There have been many reports of the transcriptional profiling of estrogen responses in breast cancer cell lines in vitro, including those in MCF-7 [8, 9], T47D [27] and ZR75.1 [28] breast cancer cell lines and their derivatives [29, 30], as well as those using model systems in experimental animals [31, 32]. These studies identified many hundreds of genes that were upregulated and downregulated by estrogen treatments. Computational and experimental attempts have also been made to integrate these data and catalogue all of the estrogen-responsive genes and estrogen response elements in the genome [18, 33]. Many of the genes upregulated by estrogen in vitro were downregulated by AI treatment in our study including the majority of classically estrogen-responsive genes (TFF1, TFF3, CYP2B6, PDZK1, and AGR2). TFF1 (pS2) is one of the best characterized estrogen-responsive genes in breast cancer [8, 3436]. CYP2B6 is dramatically upregulated by estrogen in ZR75.1 cells, although it is not expressed in MCF-7 cells [37]. PDZK1 has consistently been identified as one of the genes most highly upregulated by oestradiol in MCF-7 cells [8, 9]. AGR2 is another classically estrogen-responsive gene that is expressed in both cell lines and ER-positive breast tumours [38] and that has been associated with a poor response to hormonal therapy [39]. One of the genes that we found to be significantly downregulated by AIs was that encoding aromatase itself (CYP19A1). This finding supports earlier evidence of a positive autocrine feedback loop [40].

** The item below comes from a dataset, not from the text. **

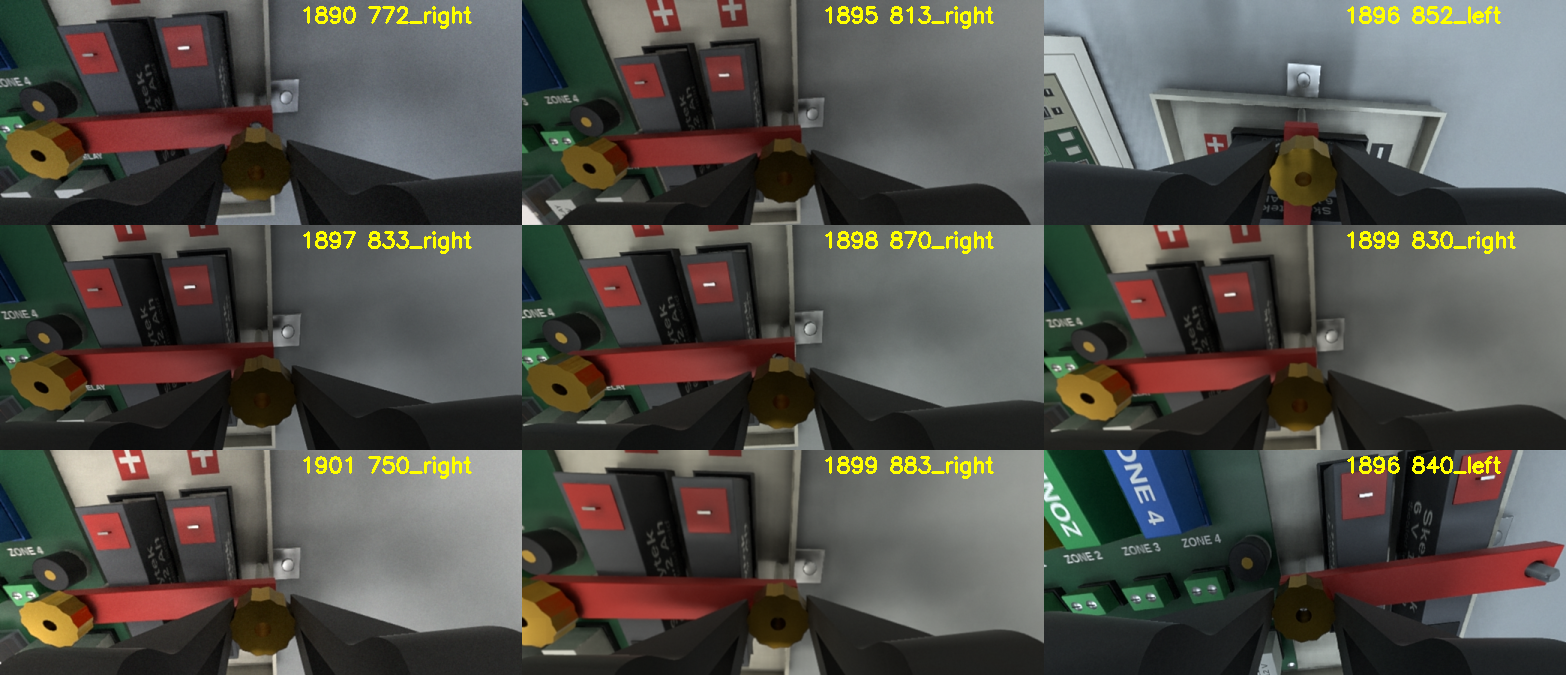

In contrast to the genes downregulated by AI treatment, the upregulated genes are not represented by those that are directly downregulated by estrogen in cell lines in vitro. Gene Ontology analysis of the upregulated genes identified pathways involved with the regulation of the actin cytoskeleton, cytokine-receptor interactions and focal adhesion to be more commonly associated with the functions of stromal components than of epithelial cells (VIM, CTGF, FN1, and SPARC). The genes most highly upregulated by AI treatment include several members of the of the small leucine-rich proteoglycan family (LUM, ASPN, and DCN), which regulate matrix remodelling. Lumican is not expressed in cancer cells in breast cancers but in fibroblasts, and it is associated with high tumour grade, low ER levels and young age [41]. Decorin is preferentially expressed in stromal areas in proliferating endometrium, is directly upregulated by estrogens in stromal endometrial cells in vitro [42] and is upregulated in mouse uterus by estrogen treatment [43]. Asporin is closely related to biglycan, which has been shown to be downregulated by estrogen in the stroma of normal human breast tissue in a mouse xenograft model [32]. The effect of this stromal signature on patient survival is unclear but reduced small leucine-rich proteoglycan family expression has been observed in poor prognosis ER-negative breast cancer [44].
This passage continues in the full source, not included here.